Altitude training and exposure is becoming ever more important in today’s times of training application. Coach John Wakefield gets to the truth of the matter.
How Altitude Training Can Benefit You
Altitude training and exposure is becoming ever more important in today’s times of training application as it has significant benefits which include a reduction in lactate build up, increase in aerobic capacity or V02Max, and an increase in the muscle protein myoglobin.

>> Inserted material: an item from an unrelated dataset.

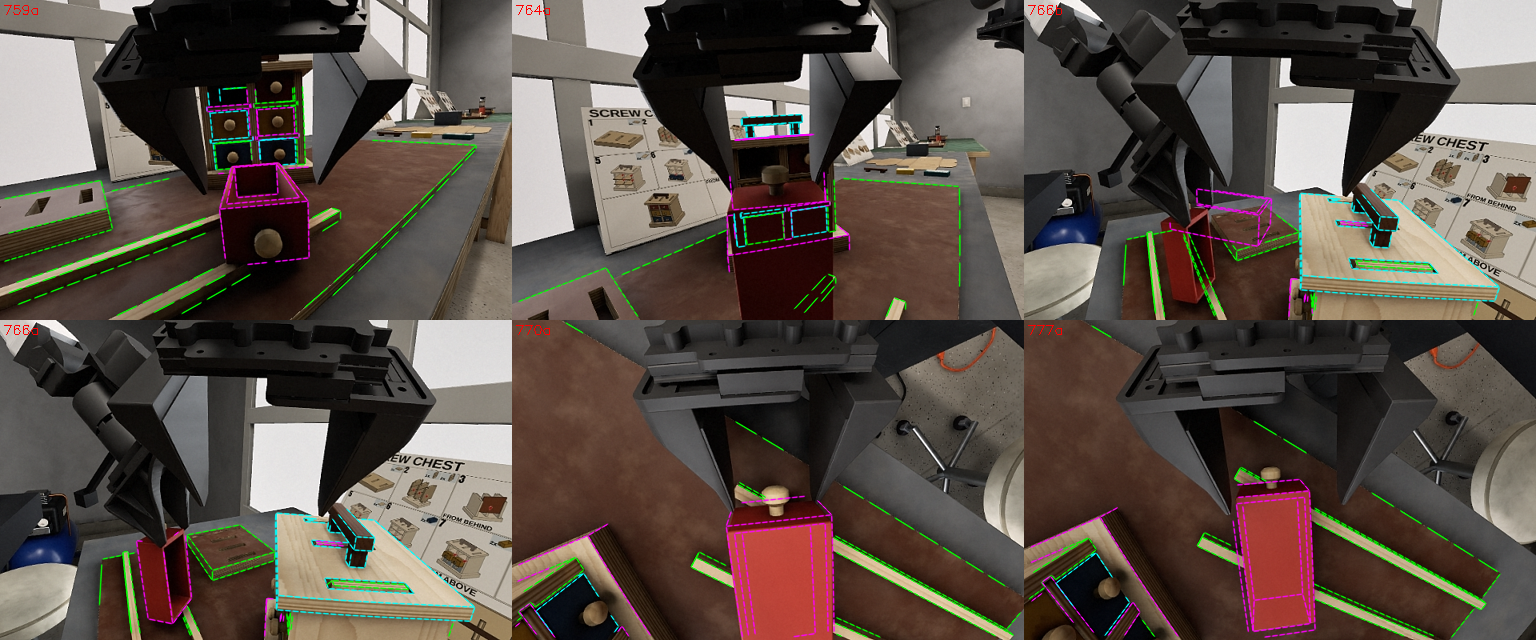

The most common benefit when anyone thinks about altitude, is the increase in erythropoietin or EPO. This is the hormone that stimulates red blood cell production. Having a prolonged decreased partial pressure of oxygen stimulates the kidneys to produce erythropoietin (EPO). EPO then stimulates the marrow in the long bones to produce more red blood cells and therefore increases blood volume and oxygen carrying capacity, thereby enhancing cycling performance as the end result.
While this sounds all easy, like you just packing your bag to stay at altitude and come back having a significant gain, there are a few protocols, durations and locations that will need to be considered before heading off and leaving the kids to the Mrs (or vice versa) for a few days.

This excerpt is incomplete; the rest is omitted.